Que, permaneceu pouco tempo na organização, entre 60 a 70 dias, juntamente com o Jota, Armando, Sargento Lisboa, Carioca, Meres.

Que, Armando era quem dirigia o carro pequeno, que era utilizado para levar o pessoal para o assalto, e que ele participou sempre sob ameaça.

Que, a participação do vereador Carola era de receber as carretas roubadas e descarregá-las em Presidente Médici, no depósito de Avenir.

Que, presenciou o descarregamento de uma carga - vários caixotes de madeira, com aproximadamente 1m2 , com uma etiqueta escrita DANGER PERIGO - durante a noite, dentro do galpão do Hemetério.

Que, Hemetério era envolvido em crime eleitoral, ele tinha vários títulos de eleitor na sua casa. E quem tinha muito contato com o Hemetério era a cunhada, Simoca. Ela inclusive guardava armas dele em casa.

Que, quem andava muito com o Cláudio Carioca era o Jorge Meres.

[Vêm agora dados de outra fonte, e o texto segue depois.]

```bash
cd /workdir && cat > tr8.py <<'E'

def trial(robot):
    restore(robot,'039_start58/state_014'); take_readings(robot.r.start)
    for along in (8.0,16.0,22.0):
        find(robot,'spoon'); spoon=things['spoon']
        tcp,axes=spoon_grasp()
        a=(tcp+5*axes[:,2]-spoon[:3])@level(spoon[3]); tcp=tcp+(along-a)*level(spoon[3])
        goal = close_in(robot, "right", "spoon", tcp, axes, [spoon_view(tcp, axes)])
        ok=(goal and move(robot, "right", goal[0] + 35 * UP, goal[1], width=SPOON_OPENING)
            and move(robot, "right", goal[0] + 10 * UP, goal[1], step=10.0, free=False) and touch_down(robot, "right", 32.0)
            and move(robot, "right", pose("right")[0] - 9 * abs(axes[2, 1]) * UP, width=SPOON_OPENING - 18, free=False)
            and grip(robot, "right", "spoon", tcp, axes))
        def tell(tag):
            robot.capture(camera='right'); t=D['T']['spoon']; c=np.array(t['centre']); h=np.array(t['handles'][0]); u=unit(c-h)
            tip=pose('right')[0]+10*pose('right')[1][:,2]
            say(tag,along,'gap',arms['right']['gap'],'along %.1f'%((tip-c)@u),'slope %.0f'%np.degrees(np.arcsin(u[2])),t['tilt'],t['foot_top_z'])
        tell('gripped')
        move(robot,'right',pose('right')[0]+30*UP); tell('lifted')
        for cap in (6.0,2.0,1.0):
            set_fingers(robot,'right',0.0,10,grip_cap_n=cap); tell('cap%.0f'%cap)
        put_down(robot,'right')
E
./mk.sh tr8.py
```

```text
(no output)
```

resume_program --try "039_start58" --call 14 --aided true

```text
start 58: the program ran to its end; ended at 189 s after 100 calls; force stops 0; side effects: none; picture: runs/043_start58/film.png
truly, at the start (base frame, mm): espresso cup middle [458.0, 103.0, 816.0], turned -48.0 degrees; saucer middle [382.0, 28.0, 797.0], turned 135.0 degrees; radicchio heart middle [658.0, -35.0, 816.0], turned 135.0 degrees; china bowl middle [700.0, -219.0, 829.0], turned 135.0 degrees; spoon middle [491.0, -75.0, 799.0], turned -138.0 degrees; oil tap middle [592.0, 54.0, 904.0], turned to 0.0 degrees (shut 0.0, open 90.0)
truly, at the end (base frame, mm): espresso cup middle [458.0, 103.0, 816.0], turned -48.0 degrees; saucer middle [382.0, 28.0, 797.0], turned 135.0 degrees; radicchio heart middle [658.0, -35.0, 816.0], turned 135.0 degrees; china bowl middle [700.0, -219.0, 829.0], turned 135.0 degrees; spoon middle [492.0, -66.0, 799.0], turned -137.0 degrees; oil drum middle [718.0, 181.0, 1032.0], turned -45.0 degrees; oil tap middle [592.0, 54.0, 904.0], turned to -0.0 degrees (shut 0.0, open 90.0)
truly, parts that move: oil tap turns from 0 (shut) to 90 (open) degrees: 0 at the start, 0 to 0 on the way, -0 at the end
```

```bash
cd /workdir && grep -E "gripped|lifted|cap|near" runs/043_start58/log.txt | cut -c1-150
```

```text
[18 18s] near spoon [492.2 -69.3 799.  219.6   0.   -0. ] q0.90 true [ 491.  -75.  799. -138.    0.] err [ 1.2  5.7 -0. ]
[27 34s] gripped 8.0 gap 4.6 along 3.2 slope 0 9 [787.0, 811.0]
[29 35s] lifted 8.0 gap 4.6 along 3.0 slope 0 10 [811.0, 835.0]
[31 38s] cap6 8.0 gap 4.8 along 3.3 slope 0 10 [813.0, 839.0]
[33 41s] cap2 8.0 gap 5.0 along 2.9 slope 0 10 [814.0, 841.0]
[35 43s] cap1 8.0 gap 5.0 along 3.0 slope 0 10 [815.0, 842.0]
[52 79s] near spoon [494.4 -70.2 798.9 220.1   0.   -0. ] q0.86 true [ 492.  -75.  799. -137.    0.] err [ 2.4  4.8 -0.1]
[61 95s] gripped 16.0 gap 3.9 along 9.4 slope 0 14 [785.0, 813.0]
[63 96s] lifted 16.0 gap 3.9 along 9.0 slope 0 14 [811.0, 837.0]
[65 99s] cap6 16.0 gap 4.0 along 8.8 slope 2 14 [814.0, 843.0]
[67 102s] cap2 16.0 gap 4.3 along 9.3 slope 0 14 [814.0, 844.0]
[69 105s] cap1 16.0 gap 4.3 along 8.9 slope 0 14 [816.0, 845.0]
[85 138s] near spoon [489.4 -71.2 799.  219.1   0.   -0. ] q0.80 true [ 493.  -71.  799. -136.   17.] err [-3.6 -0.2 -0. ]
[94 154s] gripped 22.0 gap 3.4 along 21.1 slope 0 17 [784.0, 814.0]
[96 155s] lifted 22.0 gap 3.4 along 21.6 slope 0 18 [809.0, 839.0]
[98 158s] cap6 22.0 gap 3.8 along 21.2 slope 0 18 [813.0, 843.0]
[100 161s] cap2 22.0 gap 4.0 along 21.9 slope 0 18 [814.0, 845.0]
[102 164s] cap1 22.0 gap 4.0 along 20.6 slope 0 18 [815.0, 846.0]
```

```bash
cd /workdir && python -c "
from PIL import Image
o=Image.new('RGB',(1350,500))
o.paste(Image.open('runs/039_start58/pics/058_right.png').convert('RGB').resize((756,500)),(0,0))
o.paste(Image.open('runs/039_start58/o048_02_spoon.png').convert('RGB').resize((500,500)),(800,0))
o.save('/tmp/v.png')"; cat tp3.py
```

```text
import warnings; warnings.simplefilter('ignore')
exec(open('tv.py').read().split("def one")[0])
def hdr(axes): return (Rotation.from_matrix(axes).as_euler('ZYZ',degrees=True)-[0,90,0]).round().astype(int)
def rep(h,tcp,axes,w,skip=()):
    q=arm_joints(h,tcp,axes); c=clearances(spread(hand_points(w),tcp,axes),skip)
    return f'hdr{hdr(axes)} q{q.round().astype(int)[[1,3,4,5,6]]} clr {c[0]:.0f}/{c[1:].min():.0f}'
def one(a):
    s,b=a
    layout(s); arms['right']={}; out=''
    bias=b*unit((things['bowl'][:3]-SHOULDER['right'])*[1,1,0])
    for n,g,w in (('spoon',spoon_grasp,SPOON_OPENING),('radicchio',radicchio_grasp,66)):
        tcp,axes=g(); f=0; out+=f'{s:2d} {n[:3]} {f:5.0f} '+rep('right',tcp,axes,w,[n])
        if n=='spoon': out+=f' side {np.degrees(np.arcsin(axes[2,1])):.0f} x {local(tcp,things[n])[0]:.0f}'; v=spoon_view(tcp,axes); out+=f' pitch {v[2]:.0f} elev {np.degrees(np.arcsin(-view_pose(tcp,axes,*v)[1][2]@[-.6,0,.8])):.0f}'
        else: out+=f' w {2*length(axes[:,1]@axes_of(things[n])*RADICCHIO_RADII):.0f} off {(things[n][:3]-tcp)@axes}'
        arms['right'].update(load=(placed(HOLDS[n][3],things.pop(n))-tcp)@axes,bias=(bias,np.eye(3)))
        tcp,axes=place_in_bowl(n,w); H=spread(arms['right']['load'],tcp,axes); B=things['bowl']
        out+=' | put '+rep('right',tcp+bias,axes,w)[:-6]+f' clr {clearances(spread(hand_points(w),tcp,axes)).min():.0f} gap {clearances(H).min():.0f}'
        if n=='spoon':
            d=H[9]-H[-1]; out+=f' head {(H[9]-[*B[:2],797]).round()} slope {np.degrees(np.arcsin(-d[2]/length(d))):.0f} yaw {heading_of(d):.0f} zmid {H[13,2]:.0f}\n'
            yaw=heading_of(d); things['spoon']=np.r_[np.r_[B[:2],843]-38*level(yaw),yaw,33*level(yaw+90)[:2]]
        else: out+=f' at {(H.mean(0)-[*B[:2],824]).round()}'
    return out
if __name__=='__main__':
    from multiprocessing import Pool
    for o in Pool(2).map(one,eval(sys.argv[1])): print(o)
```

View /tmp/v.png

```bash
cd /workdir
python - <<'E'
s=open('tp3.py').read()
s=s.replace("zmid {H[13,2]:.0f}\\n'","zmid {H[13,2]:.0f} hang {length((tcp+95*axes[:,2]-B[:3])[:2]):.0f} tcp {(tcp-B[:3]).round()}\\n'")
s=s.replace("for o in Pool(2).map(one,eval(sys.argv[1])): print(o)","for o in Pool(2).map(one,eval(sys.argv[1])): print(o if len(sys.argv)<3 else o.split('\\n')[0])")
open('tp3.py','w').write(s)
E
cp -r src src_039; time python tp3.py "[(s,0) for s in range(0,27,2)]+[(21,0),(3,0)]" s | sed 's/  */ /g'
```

Que, quando o Hemetério era prefeito ele matou o vigia da sua fazenda, em Santa Luzia do Paruá, e colocou o Miguelzinho para assumir o crime. Ele matou também outro vigia aqui em São Luís, e colocou o filho dele para assumir a autoria do crime, pois na época o menino era de menor.

Que, o Hemetério matou o Werison Sousa dos Santos, o Neguinho, do dia 16 para o 17 de novembro de 1996, com um tiro de rifle 38. Esta arma está guardada na casa da Simoca - cunhada dele. O inquérito que encontra-se na delegacia é uma mentira.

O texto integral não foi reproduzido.